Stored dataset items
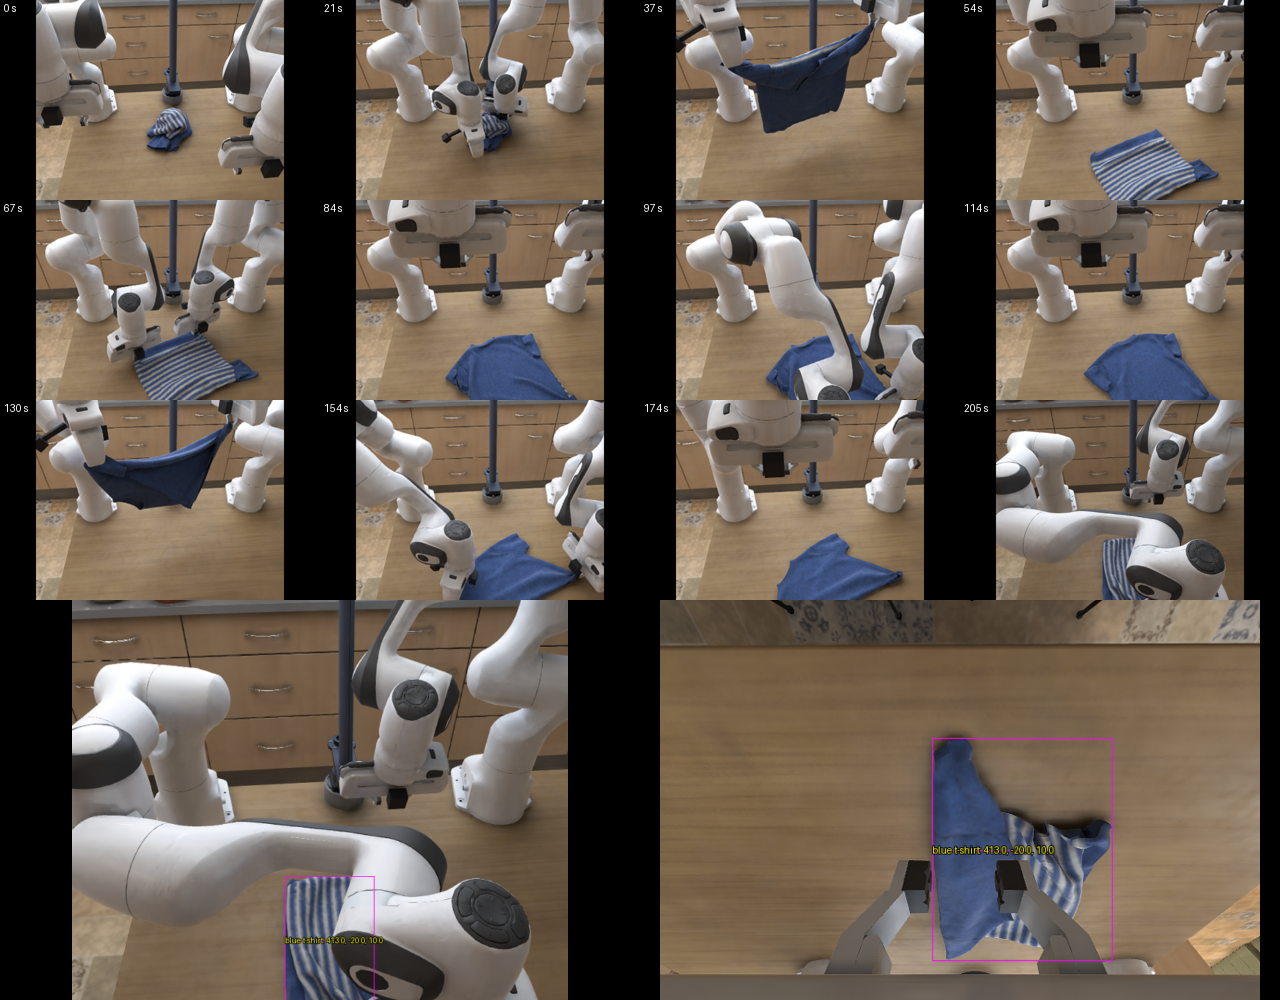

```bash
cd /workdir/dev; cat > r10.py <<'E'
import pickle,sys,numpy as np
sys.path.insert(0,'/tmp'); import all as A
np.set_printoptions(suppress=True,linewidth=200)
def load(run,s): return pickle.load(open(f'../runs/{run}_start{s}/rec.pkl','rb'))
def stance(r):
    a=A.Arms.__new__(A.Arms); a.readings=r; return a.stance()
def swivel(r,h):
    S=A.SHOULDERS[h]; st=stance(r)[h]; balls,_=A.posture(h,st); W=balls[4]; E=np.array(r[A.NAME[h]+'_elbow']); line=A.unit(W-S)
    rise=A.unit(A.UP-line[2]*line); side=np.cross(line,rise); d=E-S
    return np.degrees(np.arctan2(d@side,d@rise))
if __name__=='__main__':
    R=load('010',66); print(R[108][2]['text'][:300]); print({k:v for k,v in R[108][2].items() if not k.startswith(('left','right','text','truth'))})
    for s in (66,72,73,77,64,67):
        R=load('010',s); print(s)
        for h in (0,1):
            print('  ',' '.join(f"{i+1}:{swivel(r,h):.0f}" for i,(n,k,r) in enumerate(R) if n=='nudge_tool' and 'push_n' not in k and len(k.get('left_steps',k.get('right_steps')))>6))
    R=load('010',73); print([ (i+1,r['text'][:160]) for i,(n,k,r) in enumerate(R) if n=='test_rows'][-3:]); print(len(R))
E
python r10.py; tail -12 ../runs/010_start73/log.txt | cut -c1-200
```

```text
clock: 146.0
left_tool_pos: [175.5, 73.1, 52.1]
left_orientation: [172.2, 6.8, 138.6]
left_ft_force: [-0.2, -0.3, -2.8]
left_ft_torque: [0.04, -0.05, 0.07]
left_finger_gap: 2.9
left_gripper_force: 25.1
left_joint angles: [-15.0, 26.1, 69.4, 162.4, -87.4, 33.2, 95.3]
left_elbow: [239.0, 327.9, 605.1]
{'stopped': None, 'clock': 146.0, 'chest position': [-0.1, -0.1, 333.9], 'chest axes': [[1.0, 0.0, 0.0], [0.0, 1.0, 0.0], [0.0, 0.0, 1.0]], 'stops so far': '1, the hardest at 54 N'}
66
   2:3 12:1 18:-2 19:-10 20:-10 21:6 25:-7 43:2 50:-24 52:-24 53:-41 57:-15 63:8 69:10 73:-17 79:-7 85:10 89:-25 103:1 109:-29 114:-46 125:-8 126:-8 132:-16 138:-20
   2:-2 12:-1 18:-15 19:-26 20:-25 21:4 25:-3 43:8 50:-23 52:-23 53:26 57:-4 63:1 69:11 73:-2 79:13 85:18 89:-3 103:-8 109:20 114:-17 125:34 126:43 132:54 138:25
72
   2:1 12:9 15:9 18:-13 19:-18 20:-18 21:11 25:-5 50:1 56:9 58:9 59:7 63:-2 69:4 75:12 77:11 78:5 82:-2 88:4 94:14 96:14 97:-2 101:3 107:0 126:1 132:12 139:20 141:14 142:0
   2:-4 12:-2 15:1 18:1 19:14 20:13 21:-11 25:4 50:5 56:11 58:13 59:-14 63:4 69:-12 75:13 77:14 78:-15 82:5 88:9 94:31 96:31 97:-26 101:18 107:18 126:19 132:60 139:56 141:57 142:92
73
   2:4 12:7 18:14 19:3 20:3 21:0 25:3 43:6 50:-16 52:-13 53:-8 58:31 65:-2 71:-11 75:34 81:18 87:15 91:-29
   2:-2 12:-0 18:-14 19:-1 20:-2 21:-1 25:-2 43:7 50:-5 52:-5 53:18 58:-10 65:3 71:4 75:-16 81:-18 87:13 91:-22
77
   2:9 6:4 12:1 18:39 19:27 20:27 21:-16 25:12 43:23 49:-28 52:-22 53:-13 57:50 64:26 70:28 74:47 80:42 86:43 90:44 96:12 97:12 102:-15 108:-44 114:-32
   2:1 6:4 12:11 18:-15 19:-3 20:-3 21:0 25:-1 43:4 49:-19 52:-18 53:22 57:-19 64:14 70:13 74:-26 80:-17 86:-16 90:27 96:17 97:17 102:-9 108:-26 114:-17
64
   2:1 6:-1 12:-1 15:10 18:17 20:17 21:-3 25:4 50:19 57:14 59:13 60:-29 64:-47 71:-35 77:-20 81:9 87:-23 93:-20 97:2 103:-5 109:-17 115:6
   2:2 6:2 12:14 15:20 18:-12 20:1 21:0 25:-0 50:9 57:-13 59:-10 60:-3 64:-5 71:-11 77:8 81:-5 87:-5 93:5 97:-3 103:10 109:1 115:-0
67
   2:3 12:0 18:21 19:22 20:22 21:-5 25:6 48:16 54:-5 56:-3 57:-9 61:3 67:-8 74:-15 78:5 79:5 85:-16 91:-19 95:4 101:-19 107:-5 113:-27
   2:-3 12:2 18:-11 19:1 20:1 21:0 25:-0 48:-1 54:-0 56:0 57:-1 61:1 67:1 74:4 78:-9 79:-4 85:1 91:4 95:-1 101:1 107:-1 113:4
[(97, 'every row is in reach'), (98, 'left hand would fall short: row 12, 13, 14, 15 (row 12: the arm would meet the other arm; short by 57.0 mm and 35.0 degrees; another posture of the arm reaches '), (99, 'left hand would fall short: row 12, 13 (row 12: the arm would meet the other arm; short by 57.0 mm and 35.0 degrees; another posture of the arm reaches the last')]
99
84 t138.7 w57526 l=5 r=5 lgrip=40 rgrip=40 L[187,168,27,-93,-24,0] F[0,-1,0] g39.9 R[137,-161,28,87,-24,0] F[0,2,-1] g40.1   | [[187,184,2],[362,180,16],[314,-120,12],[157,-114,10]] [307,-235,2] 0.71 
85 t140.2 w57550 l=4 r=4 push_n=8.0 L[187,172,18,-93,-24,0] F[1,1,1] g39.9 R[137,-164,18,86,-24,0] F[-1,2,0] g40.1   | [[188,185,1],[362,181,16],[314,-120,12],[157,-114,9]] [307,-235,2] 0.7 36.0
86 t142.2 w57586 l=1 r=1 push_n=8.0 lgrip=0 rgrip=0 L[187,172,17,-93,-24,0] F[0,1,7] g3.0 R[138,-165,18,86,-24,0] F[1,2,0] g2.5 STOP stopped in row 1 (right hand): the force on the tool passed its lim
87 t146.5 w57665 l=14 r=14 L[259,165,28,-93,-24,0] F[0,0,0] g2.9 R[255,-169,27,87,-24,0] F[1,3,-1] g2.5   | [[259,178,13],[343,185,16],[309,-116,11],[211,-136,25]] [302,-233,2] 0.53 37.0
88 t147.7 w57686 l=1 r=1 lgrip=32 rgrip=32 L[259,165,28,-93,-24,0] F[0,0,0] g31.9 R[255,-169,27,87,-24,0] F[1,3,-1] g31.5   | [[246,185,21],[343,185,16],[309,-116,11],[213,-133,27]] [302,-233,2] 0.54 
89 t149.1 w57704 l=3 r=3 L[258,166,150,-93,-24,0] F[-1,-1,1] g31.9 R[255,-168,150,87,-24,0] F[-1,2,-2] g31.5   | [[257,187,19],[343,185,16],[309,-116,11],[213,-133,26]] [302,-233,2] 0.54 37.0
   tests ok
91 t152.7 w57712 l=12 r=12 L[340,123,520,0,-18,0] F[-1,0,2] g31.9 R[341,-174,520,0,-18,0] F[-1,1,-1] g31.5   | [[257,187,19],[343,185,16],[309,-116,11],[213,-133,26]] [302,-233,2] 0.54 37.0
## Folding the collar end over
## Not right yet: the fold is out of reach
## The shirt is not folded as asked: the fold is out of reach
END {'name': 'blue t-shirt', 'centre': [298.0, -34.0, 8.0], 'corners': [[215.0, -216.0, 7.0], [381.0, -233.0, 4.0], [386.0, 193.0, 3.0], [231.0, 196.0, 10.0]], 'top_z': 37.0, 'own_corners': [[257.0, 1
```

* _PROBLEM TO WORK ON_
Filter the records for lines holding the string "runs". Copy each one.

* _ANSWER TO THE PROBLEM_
def load(run,s): return pickle.load(open(f'../runs/{run}_start{s}/rec.pkl','rb'))
python r10.py; tail -12 ../runs/010_start73/log.txt | cut -c1-200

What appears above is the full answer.